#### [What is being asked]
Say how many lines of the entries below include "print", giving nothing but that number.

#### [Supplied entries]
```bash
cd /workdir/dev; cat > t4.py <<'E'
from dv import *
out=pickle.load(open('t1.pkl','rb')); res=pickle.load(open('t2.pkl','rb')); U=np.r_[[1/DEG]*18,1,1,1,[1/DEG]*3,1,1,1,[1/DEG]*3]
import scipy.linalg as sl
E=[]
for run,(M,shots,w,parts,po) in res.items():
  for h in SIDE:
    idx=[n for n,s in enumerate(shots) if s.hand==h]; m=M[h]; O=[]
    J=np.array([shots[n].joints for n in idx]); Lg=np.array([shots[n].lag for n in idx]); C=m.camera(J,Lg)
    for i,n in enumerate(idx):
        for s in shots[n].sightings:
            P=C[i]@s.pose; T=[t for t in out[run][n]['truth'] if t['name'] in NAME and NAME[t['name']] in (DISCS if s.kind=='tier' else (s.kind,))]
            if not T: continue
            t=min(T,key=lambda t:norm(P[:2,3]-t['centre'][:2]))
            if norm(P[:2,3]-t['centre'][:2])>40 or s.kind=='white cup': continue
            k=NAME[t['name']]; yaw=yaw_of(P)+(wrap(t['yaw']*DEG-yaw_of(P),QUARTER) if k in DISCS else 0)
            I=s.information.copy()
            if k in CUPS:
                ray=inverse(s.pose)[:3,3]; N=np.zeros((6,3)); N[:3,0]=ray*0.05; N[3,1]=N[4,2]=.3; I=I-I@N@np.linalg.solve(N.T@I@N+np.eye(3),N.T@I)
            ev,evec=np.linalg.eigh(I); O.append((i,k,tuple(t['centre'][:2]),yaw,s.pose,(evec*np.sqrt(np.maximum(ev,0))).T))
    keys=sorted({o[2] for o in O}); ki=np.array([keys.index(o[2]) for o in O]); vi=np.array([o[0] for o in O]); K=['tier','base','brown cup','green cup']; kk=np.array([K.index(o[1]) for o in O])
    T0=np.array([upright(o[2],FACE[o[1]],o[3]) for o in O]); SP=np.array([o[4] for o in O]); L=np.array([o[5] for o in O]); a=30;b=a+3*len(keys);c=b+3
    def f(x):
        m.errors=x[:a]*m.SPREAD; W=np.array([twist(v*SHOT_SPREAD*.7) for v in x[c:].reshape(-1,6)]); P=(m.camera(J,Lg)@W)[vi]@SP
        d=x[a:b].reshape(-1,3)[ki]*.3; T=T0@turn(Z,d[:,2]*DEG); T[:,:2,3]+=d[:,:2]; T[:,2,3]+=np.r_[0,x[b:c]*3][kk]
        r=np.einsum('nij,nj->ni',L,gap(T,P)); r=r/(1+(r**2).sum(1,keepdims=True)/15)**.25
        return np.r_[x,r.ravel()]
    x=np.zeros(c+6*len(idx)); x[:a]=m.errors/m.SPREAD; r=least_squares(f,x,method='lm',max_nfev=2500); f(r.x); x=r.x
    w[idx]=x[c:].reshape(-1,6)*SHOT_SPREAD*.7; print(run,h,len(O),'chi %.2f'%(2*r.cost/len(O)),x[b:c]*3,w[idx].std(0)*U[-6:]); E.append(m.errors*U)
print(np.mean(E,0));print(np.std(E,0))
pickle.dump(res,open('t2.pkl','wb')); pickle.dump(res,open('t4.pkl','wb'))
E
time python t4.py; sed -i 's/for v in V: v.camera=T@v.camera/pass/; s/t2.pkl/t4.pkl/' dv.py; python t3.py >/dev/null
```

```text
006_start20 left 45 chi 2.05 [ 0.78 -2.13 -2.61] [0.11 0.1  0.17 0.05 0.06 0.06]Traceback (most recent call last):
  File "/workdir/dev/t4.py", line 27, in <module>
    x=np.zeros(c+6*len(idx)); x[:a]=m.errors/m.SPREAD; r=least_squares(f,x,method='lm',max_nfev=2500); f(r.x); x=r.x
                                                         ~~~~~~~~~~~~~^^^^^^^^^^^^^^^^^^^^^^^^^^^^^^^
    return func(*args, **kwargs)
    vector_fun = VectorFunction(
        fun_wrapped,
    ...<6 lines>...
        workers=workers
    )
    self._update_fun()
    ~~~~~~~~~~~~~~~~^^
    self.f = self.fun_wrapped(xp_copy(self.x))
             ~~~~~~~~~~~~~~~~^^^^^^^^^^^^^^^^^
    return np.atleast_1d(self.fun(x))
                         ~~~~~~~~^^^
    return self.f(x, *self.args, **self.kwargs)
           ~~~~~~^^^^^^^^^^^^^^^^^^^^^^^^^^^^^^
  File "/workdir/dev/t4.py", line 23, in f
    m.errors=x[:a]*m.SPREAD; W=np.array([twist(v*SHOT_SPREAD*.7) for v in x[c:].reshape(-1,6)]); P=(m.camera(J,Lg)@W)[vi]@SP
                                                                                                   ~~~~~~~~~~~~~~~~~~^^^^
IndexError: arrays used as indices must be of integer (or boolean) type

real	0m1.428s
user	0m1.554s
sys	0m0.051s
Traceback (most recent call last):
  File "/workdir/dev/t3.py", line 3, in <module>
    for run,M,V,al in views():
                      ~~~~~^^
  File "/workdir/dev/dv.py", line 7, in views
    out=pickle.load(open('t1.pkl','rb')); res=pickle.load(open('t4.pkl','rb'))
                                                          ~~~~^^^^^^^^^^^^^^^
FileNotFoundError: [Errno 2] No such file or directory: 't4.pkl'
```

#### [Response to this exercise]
2